Storm warning: ICPs prepare for influenza-swamped EDs

Storm warning: ICPs prepare for influenza-swamped EDs

Facing potential public health disaster’

Infection control professionals are rolling out their severe acute respiratory syndrome (SARS) plans and steeling themselves for overwhelmed emergency departments (ED) after the nation’s leading ED clinicians warned that a perfect storm may be forming this influenza season.

"Events are coming together that could predict a catastrophic health care disaster in the upcoming flu season," said J. Brian Hancock, MD, immediate past president of the American College of Emergency Physicians (ACEP). "We have inadequate numbers of vaccinations for our patients; and we have an overburdened, overstressed, and underfunded emergency health care system."

With about half the nation’s flu supply missing this year, the fear is EDs will be inundated as influenza strikes communities.

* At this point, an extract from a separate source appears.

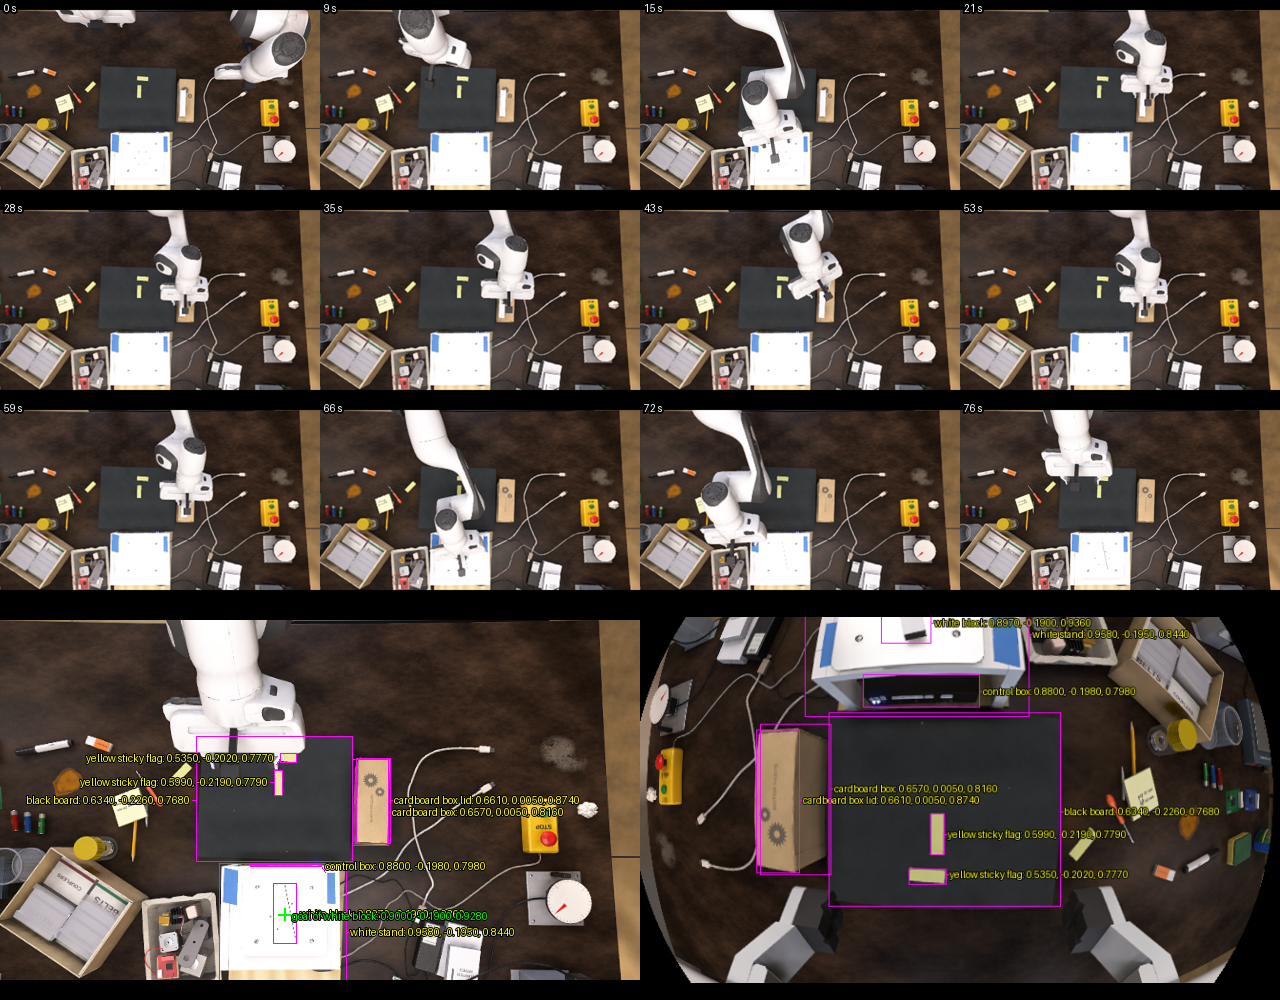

The possibility of overwhelmed EDs previously was raised during the emergence of SARS, and accordingly, ICPs are turning to plans formed in response to that respiratory infection.

This year, a principal concern is that healthy adults and children who would have been immunized in a typical flu season will acquire influenza and seek emergency care.

"We’re anticipating a lot of young and middle-age adults, and children in middle school and high school," said Patti Grant, RN, BSN, MS, CIC, infection control director at RHD Memorial Medical Center in Dallas. "We may lose some of the herd immunity effect. That is our big concern. So we pulled up the SARS protocol for respiratory etiquette, and we expanded it to anybody who has a fever and a cough."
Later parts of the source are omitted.